我们在作为《自然地理综合工作六十年——黄秉维文集》附录刊出的“黄秉维与中国地理学”一文中,介绍黄秉维先生的生平及其科学家风范,阐述他的主要研究领域的贡献,初步探讨他的学术思想。为纪念黄秉维先生90周年诞辰,续编他的文集。我们再次缅怀他对中国地理学发展所作的贡献,追思他深邃的学术思想,对照前文感到意犹未尽,作为补充草成此文,也作为《地理学综合研究——黄秉维文集》的附录刊出。这些心得和认识有待深化和提高,有些问题尚待进一步发掘和探索。温故而知新。历史的经验值得注意。回顾20世纪中国地理学发展的历程,有利于地理学工作者21世纪的实践。我们抛砖引玉,再次就教于大家。
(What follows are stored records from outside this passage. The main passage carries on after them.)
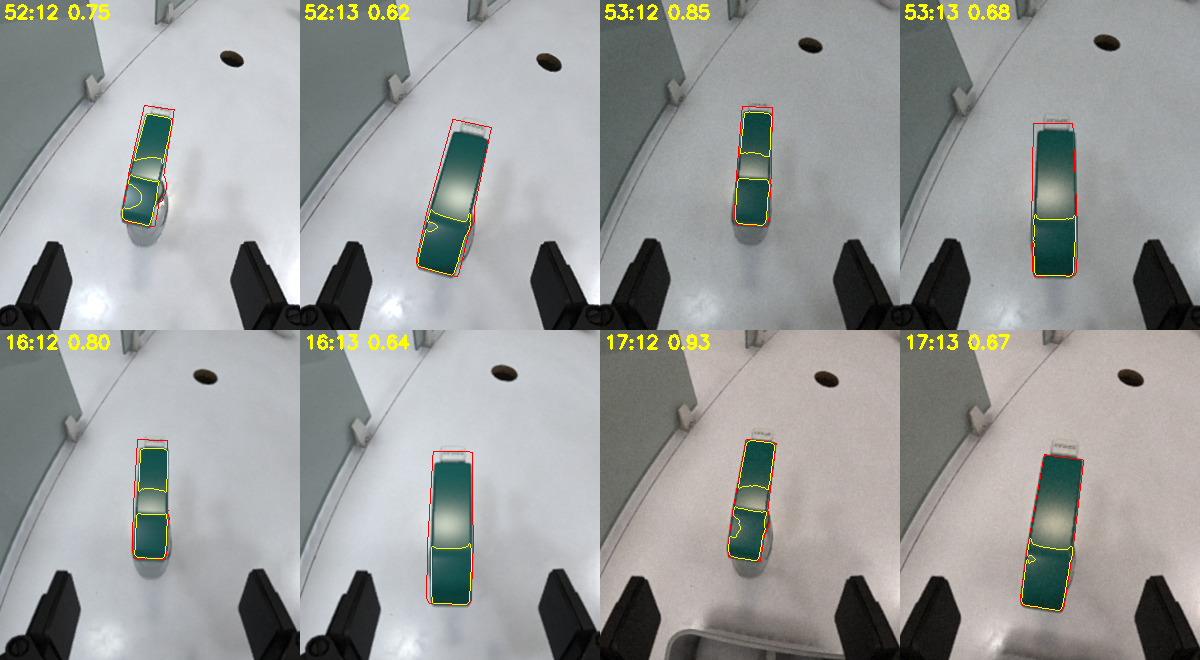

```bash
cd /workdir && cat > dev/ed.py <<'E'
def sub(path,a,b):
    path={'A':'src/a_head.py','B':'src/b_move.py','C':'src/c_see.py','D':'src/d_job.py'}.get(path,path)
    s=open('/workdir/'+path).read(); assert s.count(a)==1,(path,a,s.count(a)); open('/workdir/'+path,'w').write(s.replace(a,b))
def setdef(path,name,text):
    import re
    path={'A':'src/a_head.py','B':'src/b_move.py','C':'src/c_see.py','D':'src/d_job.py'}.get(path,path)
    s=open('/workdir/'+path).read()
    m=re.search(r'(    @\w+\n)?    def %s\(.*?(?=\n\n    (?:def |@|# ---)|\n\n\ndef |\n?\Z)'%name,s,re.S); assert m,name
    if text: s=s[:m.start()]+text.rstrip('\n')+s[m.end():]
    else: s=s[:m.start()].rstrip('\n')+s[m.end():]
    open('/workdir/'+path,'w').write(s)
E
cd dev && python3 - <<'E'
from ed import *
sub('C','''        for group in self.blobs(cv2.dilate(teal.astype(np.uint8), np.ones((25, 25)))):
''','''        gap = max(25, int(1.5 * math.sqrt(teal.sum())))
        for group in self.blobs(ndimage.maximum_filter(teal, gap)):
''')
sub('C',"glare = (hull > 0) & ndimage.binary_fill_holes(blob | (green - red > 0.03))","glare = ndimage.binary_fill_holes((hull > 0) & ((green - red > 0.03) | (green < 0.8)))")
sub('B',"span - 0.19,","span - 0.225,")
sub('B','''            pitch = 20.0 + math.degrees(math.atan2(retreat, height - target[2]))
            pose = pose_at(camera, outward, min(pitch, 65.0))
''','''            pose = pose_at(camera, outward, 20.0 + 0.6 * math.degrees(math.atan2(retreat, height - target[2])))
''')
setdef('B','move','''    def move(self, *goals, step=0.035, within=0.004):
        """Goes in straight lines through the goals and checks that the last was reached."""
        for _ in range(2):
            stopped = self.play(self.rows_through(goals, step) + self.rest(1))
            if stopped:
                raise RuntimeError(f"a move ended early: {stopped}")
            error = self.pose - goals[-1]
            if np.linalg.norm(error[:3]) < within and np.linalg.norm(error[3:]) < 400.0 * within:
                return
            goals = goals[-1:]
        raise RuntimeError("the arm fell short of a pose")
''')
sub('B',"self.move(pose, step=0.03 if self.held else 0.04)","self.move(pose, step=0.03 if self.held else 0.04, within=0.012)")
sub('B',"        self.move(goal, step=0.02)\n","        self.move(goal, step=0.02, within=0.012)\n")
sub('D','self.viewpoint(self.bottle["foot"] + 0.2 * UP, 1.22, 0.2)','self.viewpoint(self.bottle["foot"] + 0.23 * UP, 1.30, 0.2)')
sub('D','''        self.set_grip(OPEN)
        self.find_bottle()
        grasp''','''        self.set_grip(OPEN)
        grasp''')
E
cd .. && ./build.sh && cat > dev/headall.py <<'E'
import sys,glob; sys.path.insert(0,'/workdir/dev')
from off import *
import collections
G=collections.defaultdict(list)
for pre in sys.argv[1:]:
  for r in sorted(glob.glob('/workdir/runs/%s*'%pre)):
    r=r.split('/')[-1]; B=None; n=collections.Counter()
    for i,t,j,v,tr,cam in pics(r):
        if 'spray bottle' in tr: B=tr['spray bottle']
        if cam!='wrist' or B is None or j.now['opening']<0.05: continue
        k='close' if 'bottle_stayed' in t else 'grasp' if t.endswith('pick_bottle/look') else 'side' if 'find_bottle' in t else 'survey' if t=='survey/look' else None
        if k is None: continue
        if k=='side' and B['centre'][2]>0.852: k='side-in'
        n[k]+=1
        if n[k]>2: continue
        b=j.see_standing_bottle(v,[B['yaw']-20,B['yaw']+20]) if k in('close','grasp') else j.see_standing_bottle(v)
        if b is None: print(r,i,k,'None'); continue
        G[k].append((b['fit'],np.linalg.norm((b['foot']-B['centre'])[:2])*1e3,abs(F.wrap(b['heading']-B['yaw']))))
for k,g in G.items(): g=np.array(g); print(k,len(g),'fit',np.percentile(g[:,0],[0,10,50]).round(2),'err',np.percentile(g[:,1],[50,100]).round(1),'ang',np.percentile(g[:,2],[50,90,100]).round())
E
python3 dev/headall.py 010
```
1953年黄秉维进入地理研究所以后,他个人从事的科研工作的主要贡献大致归纳为中国自然区划、黄河中游的土壤侵蚀与保持、地表热量水分平衡、农业自然生产潜力、华北水利与农业发展、坡地改良与利用、全球环境变化等7个方面,已如前文所述。此外,应再补充以下两项:

1、确切地估计森林的作用

1981年黄秉维在《地理知识》上发表“确切地估计森林的作用”,谈森林作用问题。针对森林到处都是宝;森林万能,只要有了森林,便万事大吉;搞绿色水库比白色水库的作用还要大,有了森林就可以不再搞水利工作等等说法,科学家的良知使他不能安于缄默,才不揣简陋秉笔直书。他广征博引,以大量的资料和数据阐述森林的气候作用、森林的水文作用。以欧洲和亚洲的资料令人信服的说明:“森林面积少于百分之三十,农业也可以增产;高于百分之三十,产量也可以很低”。指出影响农业生产的因素很多,森林不是起决定作用的因素。黄秉维引用J. 基特列治关于森林与降水关系的结论,说:“按现在的认识,森林不能使林区邻近地区降水量增加”;说“森林不会使降水显著增加”是许多科学家的结论。基特列治是长期全面研究森林影响的林学家,他不会低估森林的有益作用,因而此结论将是客观的,黄秉维还指出:“事实上就多数地方来说,湿润的气候是因,森林的存在是果”。同时他也肯定了森林有防止土壤侵蚀,调节河水流量,提供木材和其他农产品的作用,也表示赞成强调保护森林和植树造林,的确是当务之急。却不赞成过分夸大森林的作用。一个外行人写了希望以此打破内行人的沉默,并让群众和干部听到一些不同的声音的文章,当然会引起有关方面的注意。他的观点引起一部分人的误解,也有人发表了指名的商榷文章,黄秉维写“再谈森林的作用”作答。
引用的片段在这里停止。